The voice next to Lorenzo’s ear cancelled out the other sounds. ‘Get up slowly. I want to see your hands at all times. This pistol’s loaded.’
Three minutes later, dressed but unwashed, hands cuffed behind his back, Lorenzo Micheli was hustled down the steep staircase. On the way out he counted eight masked men with machine guns guarding all the doors and the windows.
Outside, it was chaos. More masked men, more guns, a helicopter hovering low in the sky, a big black van with Carabinieri written on the flank in large white letters, the pale faces of people who were peering out of all the windows.
The narrow street was full of armed men.
Twenty? Thirty?
As they pushed him into the back of the van, Lorenzo wondered whether the police had come to arrest him alone, or were they rounding up every single person who lived in the neighbourhood?
The double doors slammed shut and the wailing siren drowned out the noise of the helicopter.
05.28
His mother burst
into his bedroom and switched on the light.
‘Wake up, Davide! Something’s going on outside.’
A heavy sleeper, it took him a few moments to pull himself together. His mother was standing by the window, pulling back the curtain, looking down into the back garden.
The danger was out there, it seemed.
He jumped up, moved to her side, terrified by what he saw outside. Seven or eight masked men in black uniforms were encircling the house. Each man held a machine gun at the ready. Wide awake, he turned towards the door but his mother held him back, a sob breaking from her lips.
‘Who are they? What do they want?’
He grabbed his phone from the bedside table and dialled a number that everyone knew: 112.
A deep bass voice answered at once: ‘Carabinieri. Who’s speaking?’
‘Davide … Castrianni. A gang of men. In my back garden. With guns,’ he managed to say.
At the other end of the line, the voice said calmly: ‘That’s us, Davide. Just open the door and come out with your hands up!’
05.32
Signora Donati wasn’t alarmed when she heard the doorbell ring.
She was waiting for Sauro, the male nurse, who gave her husband his injections. Sauro had told her that was on the first shift at the hospital that day, so he would be coming early. She had got up on purpose.
She opened the door and a man pointed a pistol in her face.
A man?
The face was covered in black, except for two round eyeholes and a larger hole which showed his mouth.
‘Carabinieri!’ the mouth hissed. ‘Where’s Federico?’
Signora Donati fainted, but it couldn’t have been for long.
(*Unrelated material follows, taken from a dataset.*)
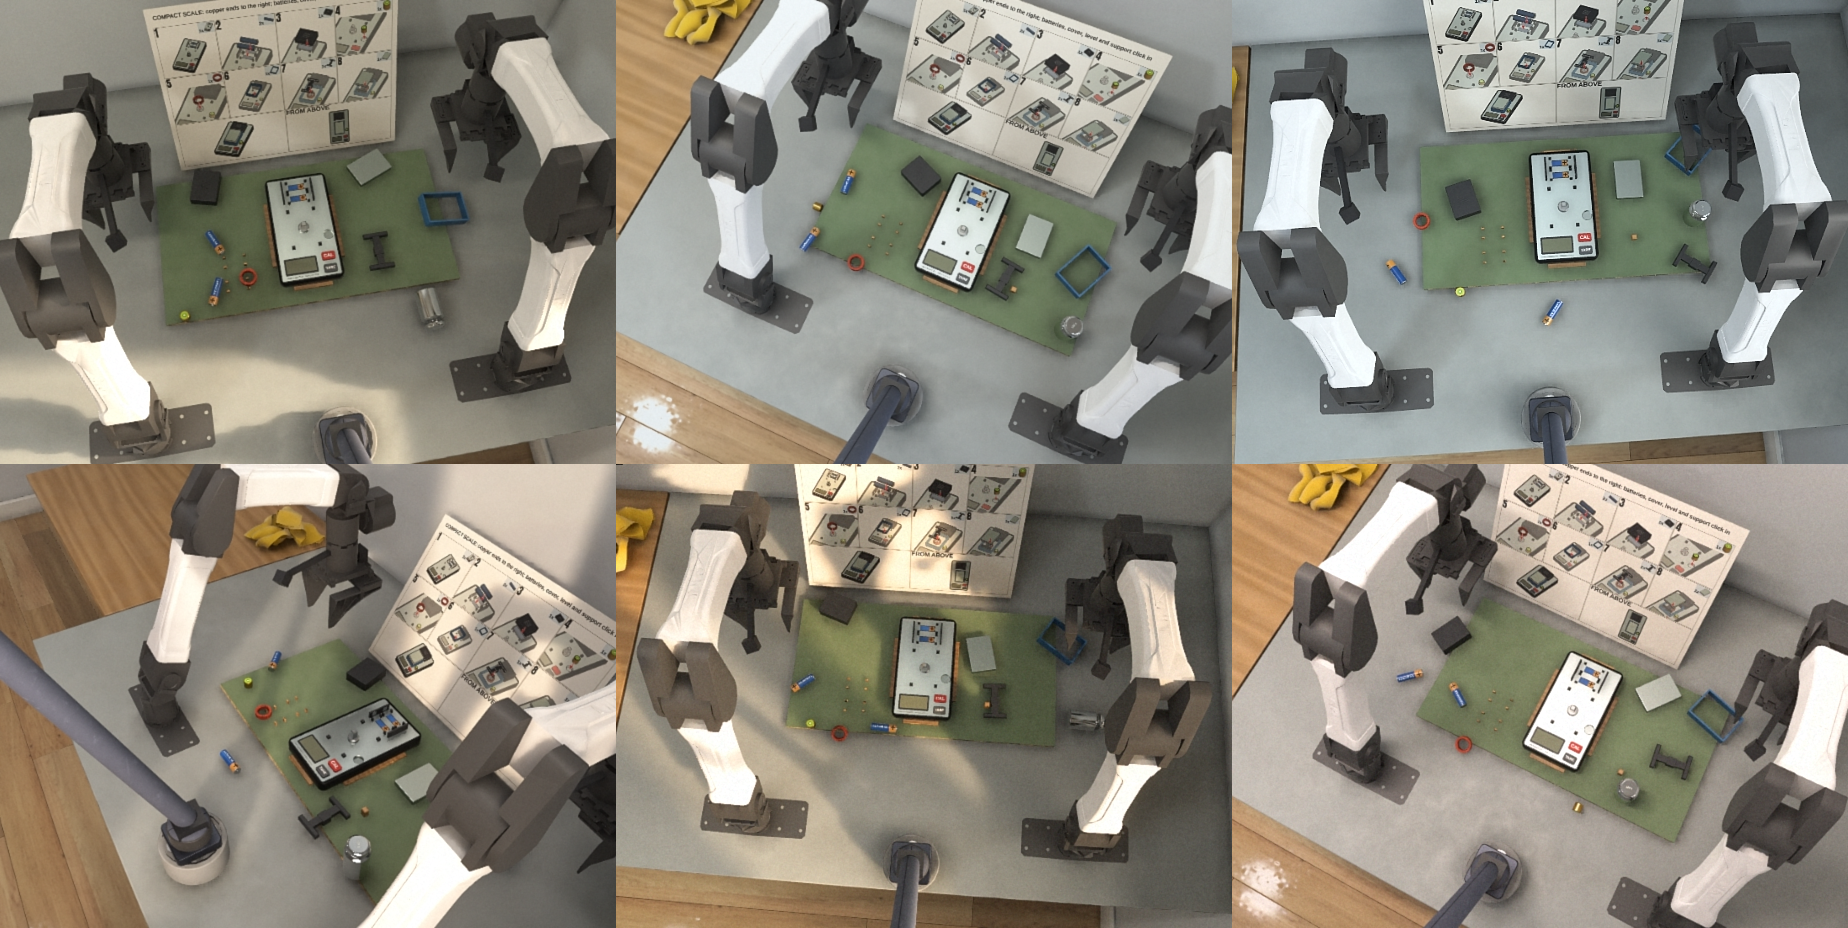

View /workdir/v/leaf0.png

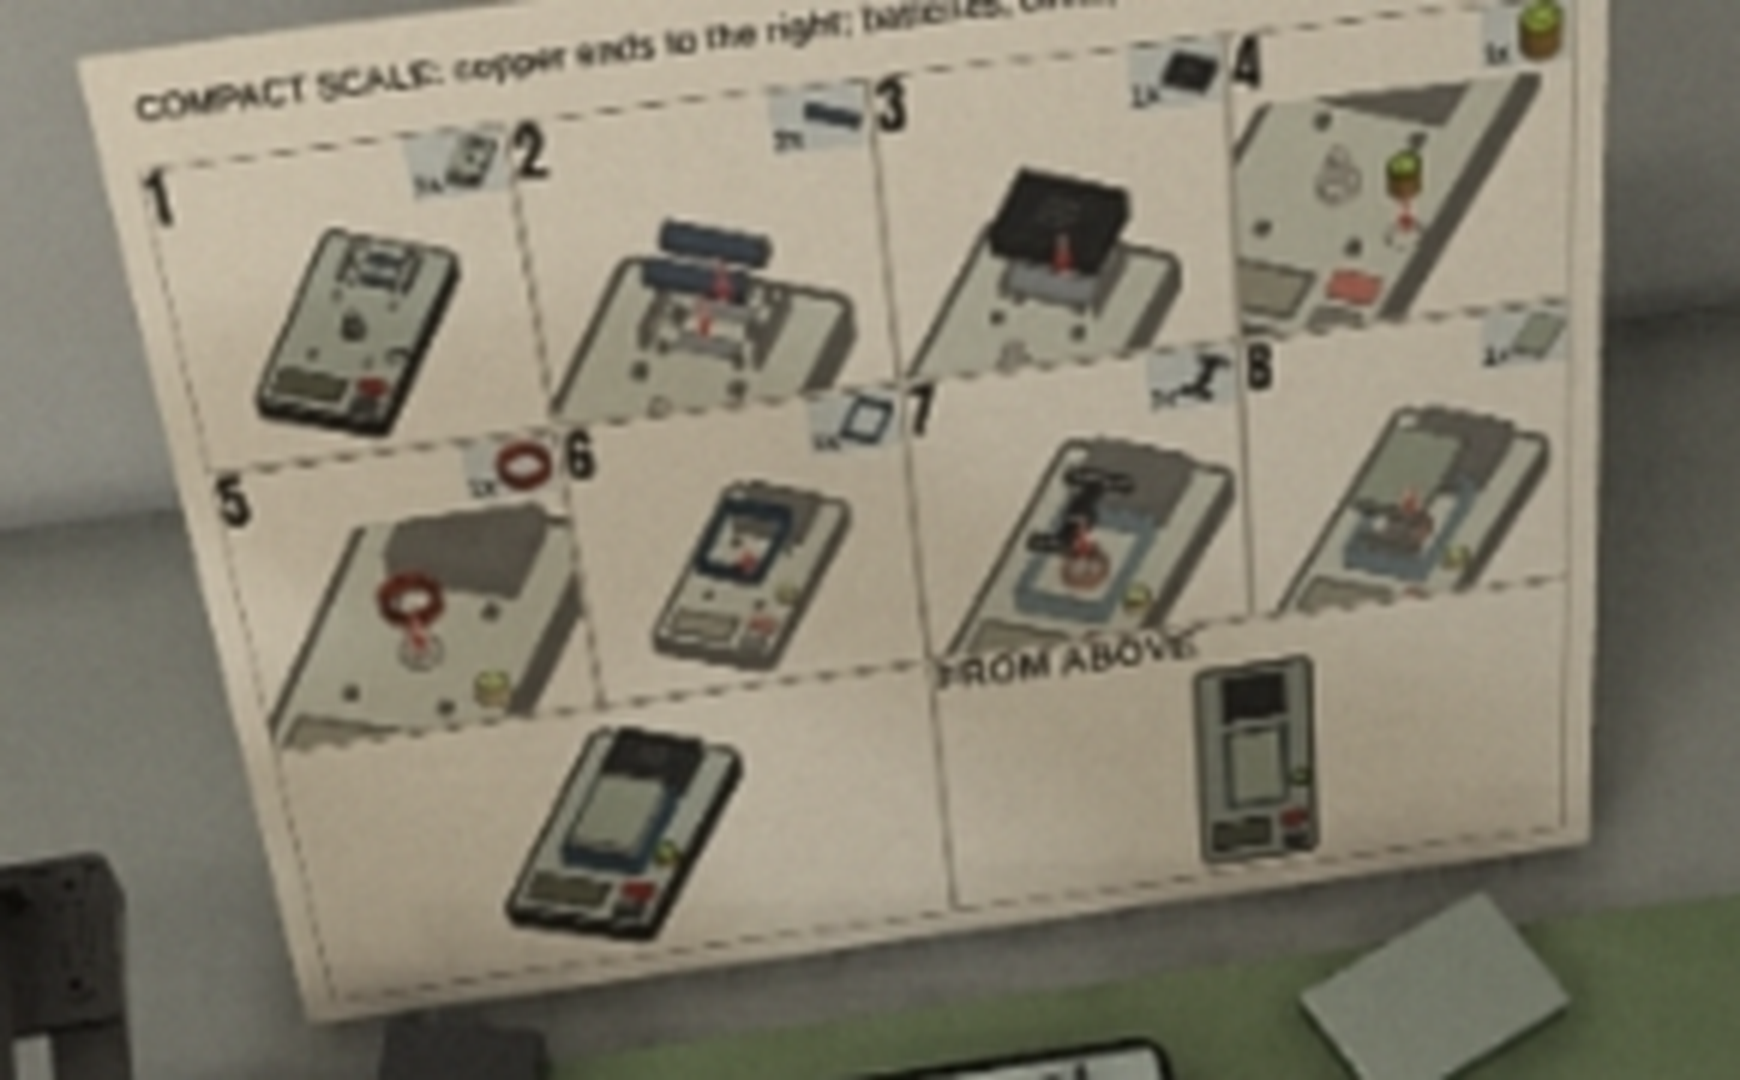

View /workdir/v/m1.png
She opened her eyes, struggled to her feet and pushed her way towards Federico’s bedroom through the crush of men in black who were blocking the narrow hallway. A figure was standing over her son, holding a pistol next to Federico’s cheek. The boy was crushed against the wall, his face pushed out of shape by the gun. Two men were tapping the walls like doctors tapping her husband’s chest and back, while others were pulling out drawers and opening cupboards, throwing everything into a heap on the floor.